Iedere christelijke gemeente heeft de taak om mensen die dat nodig hebben materieel te helpen en te ondersteunen. Meestal gebeurt dit met geld, soms met bijvoorbeeld voedsel of kleding. Soms is die steun eenmalig, soms voor een langere periode. Het kan hulp zijn aan personen, of bijdragen aan projecten. Iedereen kan voor deze ondersteuning in aanmerking komen: lid van de Kloosterkerkgemeente of niet, in binnen- en buitenland. Ook het tonen van interesse en medeleven en het bevorderen van sociale contacten hoort hierbij. Deze taak wordt in de protestantse kerken de diaconale functie genoemd.
Zoals in iedere kerk is er ook in de Kloosterkerk een groep mensen die samen ‘de diaconie’ vormt. Diaconie is oorspronkelijk een Grieks woord, het betekent ‘dienst’. Het doel van de diaconie is barmhartigheid (goed doen) en gerechtigheid (recht doen) te bevorderen.
Op zondag geeft de diaconie hier invulling aan, door het bepalen van de collectedoelen in de kerkdiensten en het zorg dragen voor het avondmaal. Door de week is de diaconie aanspreekbaar, wanneer iemand in materiële zin steun kan gebruiken.

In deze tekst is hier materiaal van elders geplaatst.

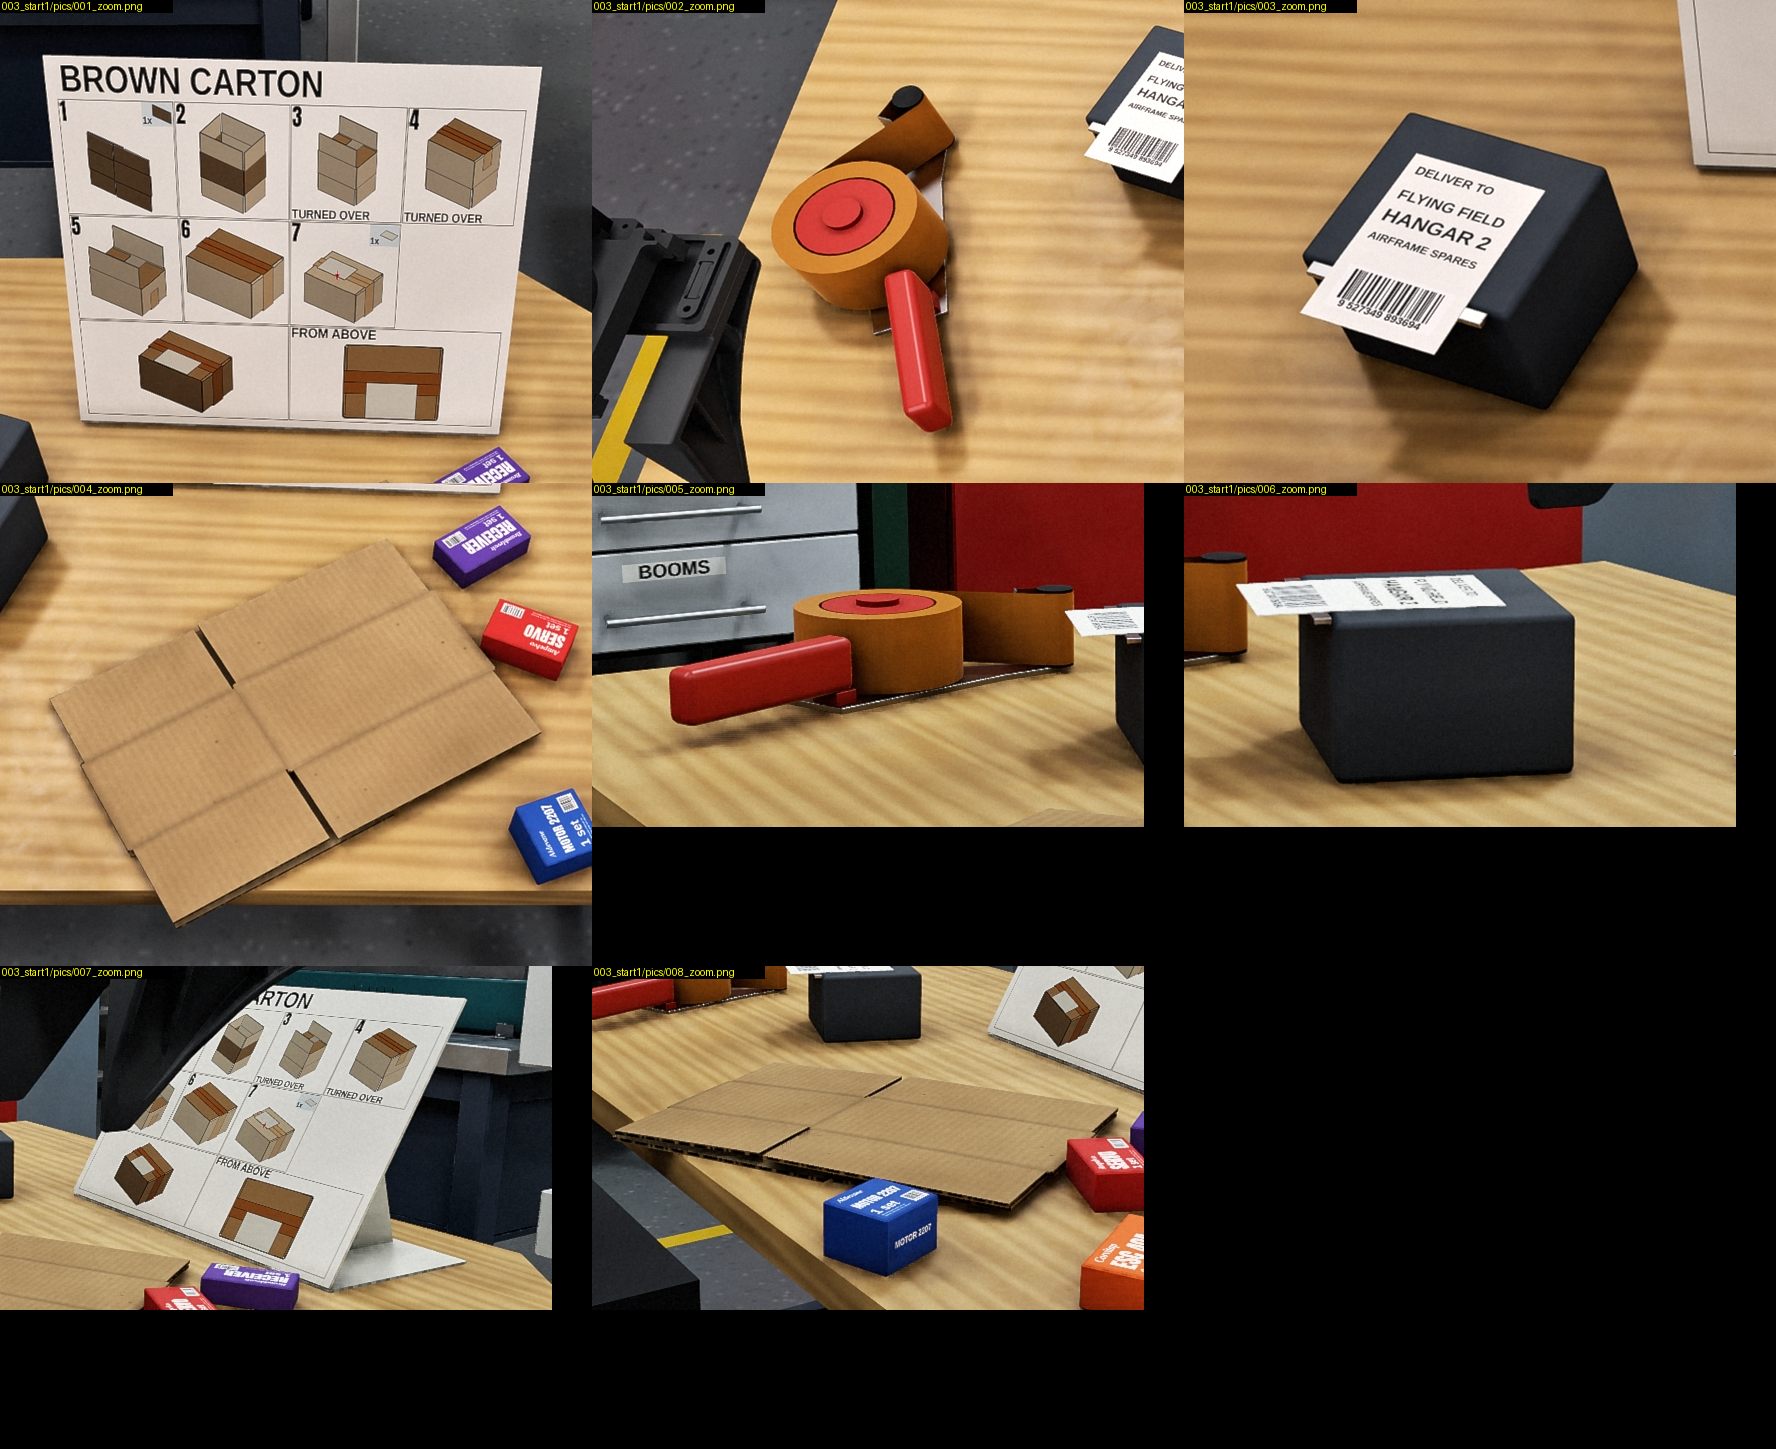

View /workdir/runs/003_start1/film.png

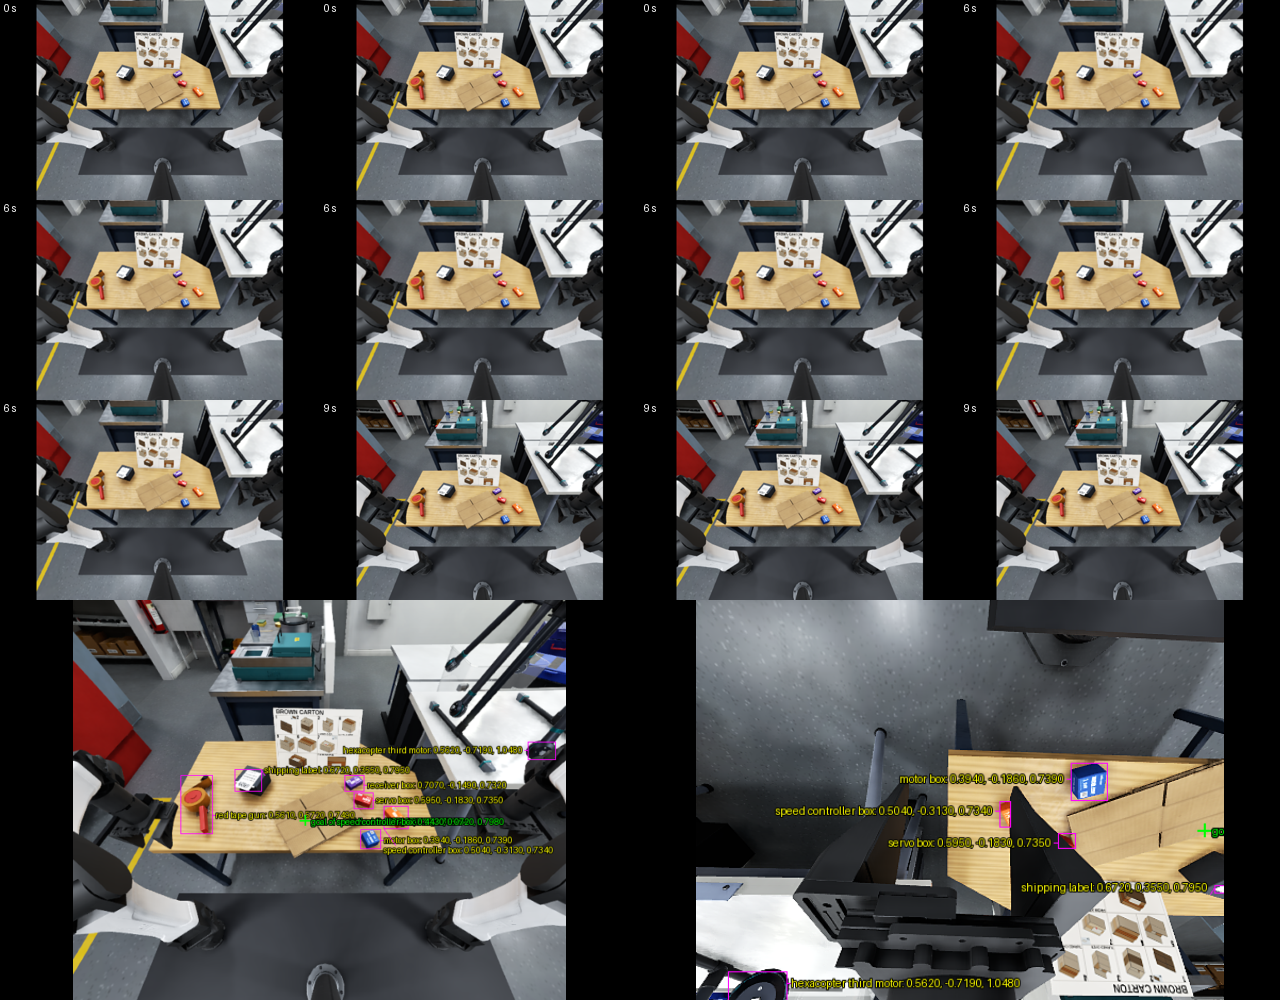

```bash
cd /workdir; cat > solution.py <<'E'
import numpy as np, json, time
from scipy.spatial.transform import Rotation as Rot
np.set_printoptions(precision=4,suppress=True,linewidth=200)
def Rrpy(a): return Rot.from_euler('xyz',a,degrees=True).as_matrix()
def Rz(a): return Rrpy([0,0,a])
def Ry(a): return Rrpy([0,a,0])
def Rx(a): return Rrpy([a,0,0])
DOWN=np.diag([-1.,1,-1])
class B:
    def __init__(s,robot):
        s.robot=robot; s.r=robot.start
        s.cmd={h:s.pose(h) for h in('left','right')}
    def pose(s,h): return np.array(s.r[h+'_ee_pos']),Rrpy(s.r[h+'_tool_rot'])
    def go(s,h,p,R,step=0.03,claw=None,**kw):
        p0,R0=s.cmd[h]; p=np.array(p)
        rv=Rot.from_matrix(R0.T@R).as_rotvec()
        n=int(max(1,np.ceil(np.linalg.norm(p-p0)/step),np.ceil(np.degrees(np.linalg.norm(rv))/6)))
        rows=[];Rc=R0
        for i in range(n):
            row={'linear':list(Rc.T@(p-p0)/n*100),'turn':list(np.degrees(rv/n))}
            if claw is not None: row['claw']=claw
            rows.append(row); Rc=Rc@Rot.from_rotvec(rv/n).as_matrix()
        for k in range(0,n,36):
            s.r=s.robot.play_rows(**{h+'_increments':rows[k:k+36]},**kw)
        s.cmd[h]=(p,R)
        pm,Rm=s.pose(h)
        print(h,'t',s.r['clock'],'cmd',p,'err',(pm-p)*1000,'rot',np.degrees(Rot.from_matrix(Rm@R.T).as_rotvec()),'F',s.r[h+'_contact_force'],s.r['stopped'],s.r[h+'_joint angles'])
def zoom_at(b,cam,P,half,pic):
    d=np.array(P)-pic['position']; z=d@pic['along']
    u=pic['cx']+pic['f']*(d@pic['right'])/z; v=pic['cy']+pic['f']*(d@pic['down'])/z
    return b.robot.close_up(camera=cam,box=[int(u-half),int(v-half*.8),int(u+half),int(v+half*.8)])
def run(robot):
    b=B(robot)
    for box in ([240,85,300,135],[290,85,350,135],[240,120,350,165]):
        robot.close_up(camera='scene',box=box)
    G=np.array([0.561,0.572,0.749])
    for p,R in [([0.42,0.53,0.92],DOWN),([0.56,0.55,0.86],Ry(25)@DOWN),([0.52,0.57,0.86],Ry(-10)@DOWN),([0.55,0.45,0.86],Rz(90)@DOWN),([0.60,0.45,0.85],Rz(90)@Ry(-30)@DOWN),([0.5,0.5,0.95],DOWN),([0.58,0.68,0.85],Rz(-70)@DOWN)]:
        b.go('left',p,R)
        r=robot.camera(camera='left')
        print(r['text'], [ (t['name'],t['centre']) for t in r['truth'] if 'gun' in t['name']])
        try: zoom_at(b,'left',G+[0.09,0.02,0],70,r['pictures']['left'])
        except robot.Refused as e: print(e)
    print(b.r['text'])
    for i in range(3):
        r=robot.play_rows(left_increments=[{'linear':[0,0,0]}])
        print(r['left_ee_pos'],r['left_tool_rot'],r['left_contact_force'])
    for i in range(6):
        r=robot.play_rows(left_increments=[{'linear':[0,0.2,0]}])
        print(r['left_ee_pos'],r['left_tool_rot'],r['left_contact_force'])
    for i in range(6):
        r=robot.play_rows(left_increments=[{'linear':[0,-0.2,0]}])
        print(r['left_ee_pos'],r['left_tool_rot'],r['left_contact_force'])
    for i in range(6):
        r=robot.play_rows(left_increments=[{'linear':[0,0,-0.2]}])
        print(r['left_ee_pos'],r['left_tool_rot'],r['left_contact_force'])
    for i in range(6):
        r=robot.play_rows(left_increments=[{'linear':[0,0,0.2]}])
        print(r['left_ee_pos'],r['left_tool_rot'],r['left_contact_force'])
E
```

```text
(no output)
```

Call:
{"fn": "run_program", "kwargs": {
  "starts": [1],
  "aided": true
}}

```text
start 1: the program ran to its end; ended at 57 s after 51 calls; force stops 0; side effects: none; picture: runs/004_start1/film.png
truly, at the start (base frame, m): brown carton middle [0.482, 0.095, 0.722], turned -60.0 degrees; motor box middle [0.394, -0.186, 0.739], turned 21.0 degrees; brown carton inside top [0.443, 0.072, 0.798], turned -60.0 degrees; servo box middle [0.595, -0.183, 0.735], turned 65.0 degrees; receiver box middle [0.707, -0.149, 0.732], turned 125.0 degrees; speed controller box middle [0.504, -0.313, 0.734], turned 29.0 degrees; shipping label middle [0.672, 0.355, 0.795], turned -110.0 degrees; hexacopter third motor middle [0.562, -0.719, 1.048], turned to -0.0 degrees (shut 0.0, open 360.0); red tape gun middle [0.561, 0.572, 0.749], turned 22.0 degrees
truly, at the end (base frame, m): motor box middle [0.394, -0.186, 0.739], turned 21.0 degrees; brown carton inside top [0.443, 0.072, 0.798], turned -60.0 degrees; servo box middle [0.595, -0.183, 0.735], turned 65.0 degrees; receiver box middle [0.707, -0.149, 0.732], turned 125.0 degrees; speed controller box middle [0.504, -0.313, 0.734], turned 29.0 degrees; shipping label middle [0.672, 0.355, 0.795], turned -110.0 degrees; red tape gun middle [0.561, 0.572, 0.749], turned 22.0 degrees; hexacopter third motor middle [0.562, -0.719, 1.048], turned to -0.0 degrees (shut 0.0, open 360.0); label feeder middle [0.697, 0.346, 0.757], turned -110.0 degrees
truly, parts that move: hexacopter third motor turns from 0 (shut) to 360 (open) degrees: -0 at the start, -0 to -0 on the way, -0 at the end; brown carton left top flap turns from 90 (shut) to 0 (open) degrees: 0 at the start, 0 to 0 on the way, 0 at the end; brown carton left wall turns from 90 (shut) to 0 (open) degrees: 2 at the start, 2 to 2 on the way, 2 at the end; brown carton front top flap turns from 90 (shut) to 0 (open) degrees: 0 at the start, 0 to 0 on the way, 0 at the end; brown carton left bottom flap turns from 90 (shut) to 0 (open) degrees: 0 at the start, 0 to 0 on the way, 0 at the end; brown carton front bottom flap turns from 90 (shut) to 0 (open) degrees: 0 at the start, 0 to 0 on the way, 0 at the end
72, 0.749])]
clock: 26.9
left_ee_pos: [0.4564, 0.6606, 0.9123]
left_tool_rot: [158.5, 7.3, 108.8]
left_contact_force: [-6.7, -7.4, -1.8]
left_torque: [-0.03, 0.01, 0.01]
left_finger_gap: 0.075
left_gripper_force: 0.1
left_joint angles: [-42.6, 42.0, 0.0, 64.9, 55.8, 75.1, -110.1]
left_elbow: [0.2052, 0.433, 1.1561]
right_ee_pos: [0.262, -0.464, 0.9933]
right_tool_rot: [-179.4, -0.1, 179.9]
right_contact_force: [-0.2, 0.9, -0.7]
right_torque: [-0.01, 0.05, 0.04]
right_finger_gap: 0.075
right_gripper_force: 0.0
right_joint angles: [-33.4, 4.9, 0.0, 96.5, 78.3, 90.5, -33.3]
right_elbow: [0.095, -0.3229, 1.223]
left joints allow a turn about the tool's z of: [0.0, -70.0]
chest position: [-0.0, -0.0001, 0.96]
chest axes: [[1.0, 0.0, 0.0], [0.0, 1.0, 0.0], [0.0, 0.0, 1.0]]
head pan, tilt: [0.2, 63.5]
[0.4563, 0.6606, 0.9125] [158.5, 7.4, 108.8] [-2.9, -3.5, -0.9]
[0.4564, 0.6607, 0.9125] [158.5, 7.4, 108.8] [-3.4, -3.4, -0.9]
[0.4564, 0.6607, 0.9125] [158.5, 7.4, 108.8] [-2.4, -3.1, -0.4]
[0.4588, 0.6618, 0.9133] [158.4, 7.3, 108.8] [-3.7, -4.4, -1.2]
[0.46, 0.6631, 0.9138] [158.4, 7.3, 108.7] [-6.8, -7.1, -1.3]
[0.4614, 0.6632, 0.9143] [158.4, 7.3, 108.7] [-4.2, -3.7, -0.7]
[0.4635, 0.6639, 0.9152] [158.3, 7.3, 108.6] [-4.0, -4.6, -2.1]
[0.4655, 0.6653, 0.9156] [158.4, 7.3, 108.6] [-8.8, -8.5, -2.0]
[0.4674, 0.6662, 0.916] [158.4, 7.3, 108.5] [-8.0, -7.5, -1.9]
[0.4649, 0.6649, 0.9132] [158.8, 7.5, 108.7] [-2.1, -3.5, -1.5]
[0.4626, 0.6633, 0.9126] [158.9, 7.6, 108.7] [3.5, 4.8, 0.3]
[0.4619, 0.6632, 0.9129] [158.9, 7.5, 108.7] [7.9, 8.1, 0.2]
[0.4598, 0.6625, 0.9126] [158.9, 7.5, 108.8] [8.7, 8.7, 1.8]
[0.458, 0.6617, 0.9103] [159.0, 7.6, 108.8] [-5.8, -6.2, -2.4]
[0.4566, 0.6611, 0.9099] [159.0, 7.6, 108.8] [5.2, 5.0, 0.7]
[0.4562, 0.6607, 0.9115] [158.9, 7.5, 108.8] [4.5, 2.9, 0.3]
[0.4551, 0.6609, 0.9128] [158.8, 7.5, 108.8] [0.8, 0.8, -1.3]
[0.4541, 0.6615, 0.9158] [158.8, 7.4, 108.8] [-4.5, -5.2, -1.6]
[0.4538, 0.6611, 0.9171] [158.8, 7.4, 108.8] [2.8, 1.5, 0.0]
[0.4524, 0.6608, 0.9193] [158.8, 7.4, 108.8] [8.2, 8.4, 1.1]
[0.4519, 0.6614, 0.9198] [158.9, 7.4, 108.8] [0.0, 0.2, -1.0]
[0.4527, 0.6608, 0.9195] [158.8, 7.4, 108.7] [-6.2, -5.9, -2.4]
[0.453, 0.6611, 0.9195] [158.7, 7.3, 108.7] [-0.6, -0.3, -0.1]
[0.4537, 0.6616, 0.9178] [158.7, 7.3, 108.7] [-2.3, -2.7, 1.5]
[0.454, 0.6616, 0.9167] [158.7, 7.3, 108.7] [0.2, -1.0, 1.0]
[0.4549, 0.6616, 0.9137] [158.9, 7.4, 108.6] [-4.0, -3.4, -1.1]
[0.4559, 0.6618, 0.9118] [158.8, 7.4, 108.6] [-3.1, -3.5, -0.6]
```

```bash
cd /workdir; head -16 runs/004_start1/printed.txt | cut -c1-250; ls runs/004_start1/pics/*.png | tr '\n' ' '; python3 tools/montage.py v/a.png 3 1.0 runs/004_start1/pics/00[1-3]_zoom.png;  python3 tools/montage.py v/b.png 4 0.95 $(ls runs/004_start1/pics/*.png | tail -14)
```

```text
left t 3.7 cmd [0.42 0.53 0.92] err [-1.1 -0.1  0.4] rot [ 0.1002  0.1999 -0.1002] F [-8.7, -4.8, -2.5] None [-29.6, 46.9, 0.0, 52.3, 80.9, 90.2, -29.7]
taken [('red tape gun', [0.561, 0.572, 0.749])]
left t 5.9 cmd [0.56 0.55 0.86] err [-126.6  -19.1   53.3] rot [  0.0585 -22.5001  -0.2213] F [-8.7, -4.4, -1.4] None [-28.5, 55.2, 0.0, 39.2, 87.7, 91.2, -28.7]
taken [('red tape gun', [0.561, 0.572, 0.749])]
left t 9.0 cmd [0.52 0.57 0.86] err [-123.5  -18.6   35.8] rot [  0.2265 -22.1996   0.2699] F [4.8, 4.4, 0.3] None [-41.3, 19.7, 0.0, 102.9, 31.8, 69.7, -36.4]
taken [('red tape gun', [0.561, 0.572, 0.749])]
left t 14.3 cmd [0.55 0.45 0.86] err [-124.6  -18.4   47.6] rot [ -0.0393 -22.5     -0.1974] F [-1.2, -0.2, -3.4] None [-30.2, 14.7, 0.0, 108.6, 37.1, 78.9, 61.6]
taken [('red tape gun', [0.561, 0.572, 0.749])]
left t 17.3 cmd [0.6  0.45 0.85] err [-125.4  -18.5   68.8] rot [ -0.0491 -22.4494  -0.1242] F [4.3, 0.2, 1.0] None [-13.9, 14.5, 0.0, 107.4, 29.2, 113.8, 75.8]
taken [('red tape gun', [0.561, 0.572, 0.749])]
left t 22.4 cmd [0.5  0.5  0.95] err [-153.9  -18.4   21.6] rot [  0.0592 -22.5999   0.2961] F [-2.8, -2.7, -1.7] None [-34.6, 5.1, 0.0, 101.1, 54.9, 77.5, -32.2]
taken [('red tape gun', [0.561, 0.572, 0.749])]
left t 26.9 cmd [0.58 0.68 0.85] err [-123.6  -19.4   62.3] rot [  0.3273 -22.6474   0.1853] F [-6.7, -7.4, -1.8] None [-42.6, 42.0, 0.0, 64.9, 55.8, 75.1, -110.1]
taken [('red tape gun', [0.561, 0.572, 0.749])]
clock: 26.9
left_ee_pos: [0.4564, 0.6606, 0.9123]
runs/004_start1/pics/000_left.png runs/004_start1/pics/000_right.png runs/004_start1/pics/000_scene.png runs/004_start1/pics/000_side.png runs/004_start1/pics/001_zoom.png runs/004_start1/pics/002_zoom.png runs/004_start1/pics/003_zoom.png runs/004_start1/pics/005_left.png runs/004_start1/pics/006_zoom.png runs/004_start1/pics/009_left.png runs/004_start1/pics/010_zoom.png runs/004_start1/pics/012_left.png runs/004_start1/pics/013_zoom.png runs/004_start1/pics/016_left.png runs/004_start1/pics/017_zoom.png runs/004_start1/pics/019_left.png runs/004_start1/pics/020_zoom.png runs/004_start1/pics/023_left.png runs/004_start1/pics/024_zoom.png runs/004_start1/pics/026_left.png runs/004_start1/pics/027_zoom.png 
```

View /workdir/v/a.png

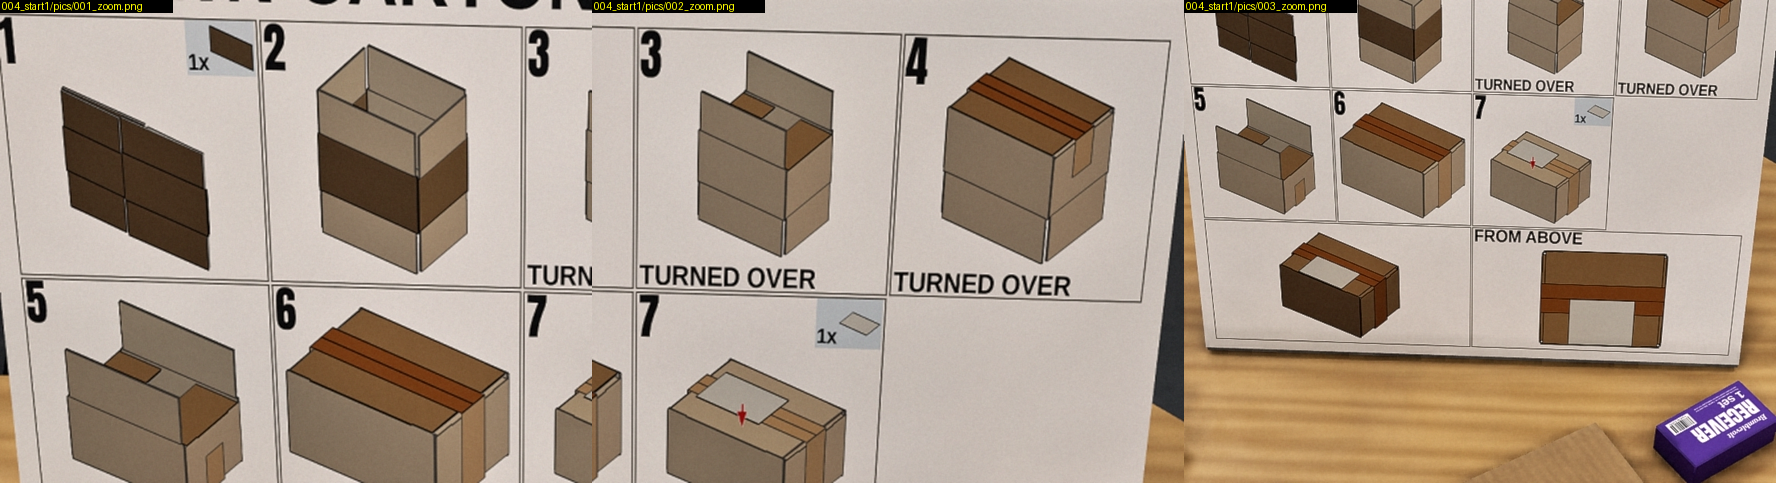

Alles bij elkaar genomen zijn de financiële middelen van de diaconie beperkt. Het is niet mogelijk om alle problemen op te lossen. Gelukkig geven allerlei andere maatschappelijke instanties veel hulp. Waar dat kan, wordt verwezen naar instanties, bijvoorbeeld het Aandachtscentrum, de Kesslerstichting, de Sociale Dienst. De vragen die de diaconie van de Kloosterkerk ontvangt, worden besproken door de diakenen en worden – in grote lijnen – beoordeeld volgens de volgende richtlijnen: de hulpvraag is bij voorkeur afkomstig uit de gemeente; of: iemand uit de gemeente dient de hulpvrager – die zelf geen gemeentelid hoeft te zijn – goed te kennen; er kan alleen tijdelijke hulp worden geboden: voor structurele hulp hebben we niet genoeg mogelijkheden; voor incidentele hulpacties in binnen- en buitenland wordt zoveel mogelijk samengewerkt met andere organisaties en er wordt aansluiting gezocht bij Kerk in Actie van de Protestantse Kerk in Nederland; er dient zekerheid te zijn over de juiste besteding van de gelden.